It was the summer of 1974. I had just graduated from high school and was bumming around Europe with my best friend, who in the spirit of anonymity I use here on Braves Journal, I will call DennisZ. We were riding on the Paris Metro one morning, looking at the International Herald Tribune to try and figure out how the Braves had done two days ago when we came across the news that Eddie Mathews had been fired as Braves manager. I said to Dennis: Sacre bleu! They fired Eddie Mathews! A guy sitting across from us in the train drawled in perfect Southern: they fired Eddie Mathews? But of course Eddie had been fired days earlier. Just as it took a while for the Treaty of Ghent to reach Andrew Jackson in New Orleans, news traveled pretty slowly to the Parisian Underground.

It is now 50 years later. I am typing these words at 10 AM in Broome, Western Australia, at 15,000 residents the largest city in the Kimberley, an area the size of California with only 40,000 total residents. And I watched the Braves game live. The AI robot overlords may take over any day now, but for my money it’s been worth it.

Back in The Bronx, the Braves were partying like it was the old Yankee Stadium in the first game of the 1996 World Series. Andruw Jones hit two homers in that game and the Bombers were bombed 12-1. We didn’t quite reach that this morning, but homers from Matt Olson, Ozzie Albies and Austin Riley made light work of the formidable Carlos Rodon, and yet another brilliant outing from Chris Sale, with supplemental efforts from Daysbel Hernandez, the ageless Jesse Chavez, the occasionally good Dylan Lee and the Eastbound and Down new folk hero Grant Holmes combined to hold the Yankees to a run.

I mention 1996 only to point out that a great start in The Bronx doth not a season make.
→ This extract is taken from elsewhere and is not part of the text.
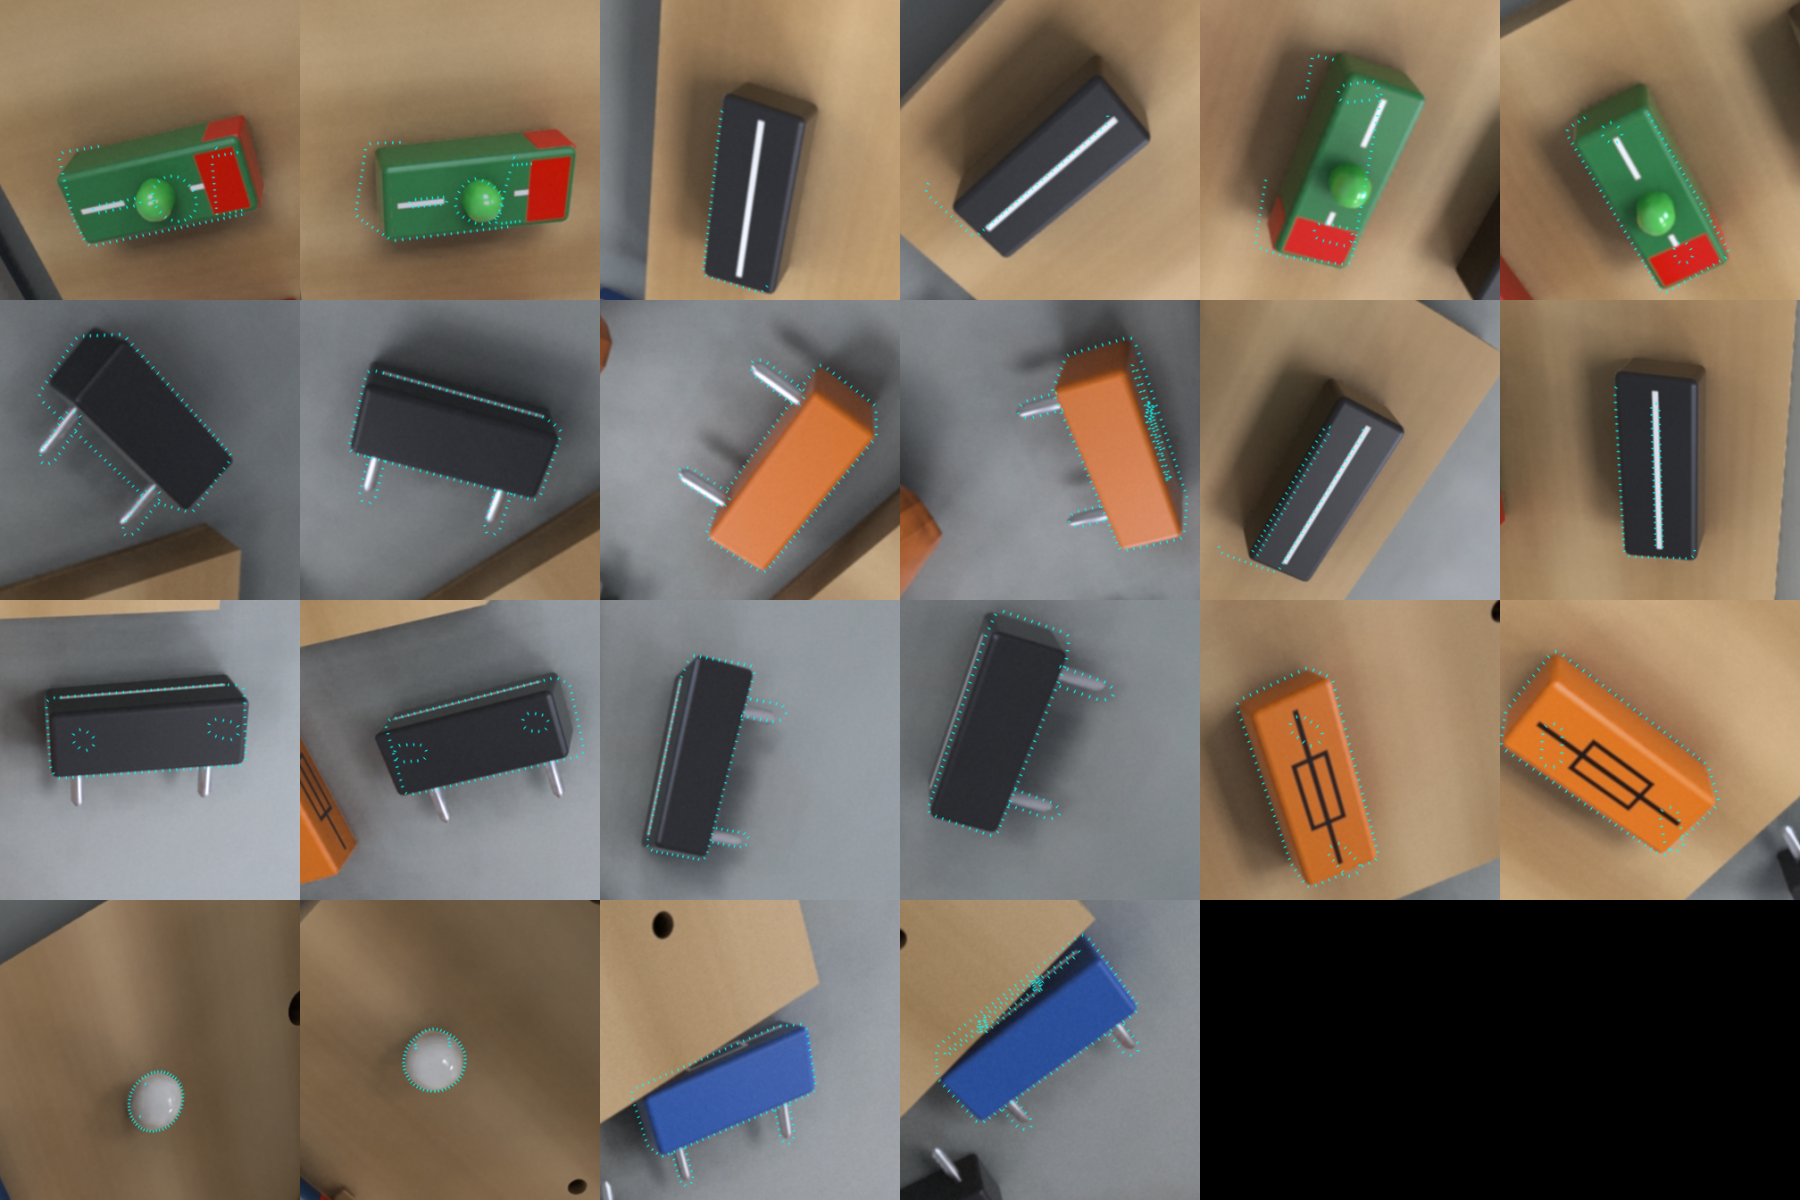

But while I think it is too soon to say the Braves are now fully back offensively, they are certainly not in a situation where they have all forgotten how to hit. It’s way too soon to bring out the brooms, even here in Broome. And a regular season win cannot exorcise the demons of John Wetteland and Jim friggin’ Leyritz. BUt as far as I’m concerned, the Braves have never lost a game in Australia, and maybe never will.